Design of optical frequency comb for sky survey astronomical spectrograph calibration

Sky survey telescope is an important approach to ground-based observation of external galaxies, and further research on large-scale structure of the universe, galaxy formation and evolution. Sky survey spectrograph (SSS) with low resolution is included in such kind of telescope system. The spectral measurement accuracy of SSS will determine the accuracy and scientific value of mass spectral data. Currently iodine absorption cell or Thorium-Argon lamp is adopted as the calibration source for SSS. However, the spectral lines are sparse, with non-uniform spectral interval and intensity, and even instable over long time.

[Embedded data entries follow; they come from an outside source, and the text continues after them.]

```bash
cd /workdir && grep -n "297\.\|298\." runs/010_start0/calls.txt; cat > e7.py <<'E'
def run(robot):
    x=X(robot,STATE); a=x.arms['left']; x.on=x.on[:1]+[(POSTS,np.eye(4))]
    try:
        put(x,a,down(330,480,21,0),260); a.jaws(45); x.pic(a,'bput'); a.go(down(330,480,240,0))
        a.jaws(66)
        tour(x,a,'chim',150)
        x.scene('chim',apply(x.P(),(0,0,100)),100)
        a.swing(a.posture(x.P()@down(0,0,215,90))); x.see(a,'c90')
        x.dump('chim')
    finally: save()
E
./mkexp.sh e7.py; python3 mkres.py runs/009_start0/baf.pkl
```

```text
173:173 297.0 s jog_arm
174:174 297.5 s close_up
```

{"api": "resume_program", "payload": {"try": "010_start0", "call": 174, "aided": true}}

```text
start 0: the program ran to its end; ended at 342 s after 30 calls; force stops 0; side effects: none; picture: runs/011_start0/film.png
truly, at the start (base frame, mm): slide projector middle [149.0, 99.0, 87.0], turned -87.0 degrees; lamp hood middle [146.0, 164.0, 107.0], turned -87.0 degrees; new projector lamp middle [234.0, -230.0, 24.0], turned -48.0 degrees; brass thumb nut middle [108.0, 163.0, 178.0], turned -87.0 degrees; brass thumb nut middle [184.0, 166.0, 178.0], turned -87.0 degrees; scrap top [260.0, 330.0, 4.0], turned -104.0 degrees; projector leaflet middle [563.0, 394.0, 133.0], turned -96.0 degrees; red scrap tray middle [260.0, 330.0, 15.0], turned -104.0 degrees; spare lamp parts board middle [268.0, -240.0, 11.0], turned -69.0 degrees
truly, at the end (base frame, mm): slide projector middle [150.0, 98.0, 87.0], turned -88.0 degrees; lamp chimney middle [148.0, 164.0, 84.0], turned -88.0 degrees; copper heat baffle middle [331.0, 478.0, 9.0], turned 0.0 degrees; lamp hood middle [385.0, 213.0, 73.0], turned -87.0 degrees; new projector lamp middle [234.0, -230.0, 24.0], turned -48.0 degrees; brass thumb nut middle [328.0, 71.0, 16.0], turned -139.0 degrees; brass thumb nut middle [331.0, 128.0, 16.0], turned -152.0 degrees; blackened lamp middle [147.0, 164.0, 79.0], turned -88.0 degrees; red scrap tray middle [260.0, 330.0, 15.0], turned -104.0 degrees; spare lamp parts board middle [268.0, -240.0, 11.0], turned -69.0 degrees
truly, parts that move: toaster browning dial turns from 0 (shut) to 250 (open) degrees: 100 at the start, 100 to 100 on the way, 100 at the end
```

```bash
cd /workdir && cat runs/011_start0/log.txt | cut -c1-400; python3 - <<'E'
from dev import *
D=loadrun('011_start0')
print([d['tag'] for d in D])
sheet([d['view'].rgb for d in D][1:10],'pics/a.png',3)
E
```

The novel astro-comb cannot be applied to SSS directly because the spectral intervals are still too dense to be used in SSS with relatively lower resolution. In this paper, spectral mode filtering method with acceptable energy reduction and accurate spectral line frequency is studied to improve current astro-comb to properly distributed spectral lines and solve the above critical problem. Aiming at calibration for the measuring of the spectral lines in 3700-5900 Å region, we design an improved astro-comb system based on Erbium-doped fiber laser and Fabry-Perot filter series. Feasible systematical parameters are given. It will help develop a novel calibration approach with systematic error reduction to less than 1/10000 of that of the current calibration methods.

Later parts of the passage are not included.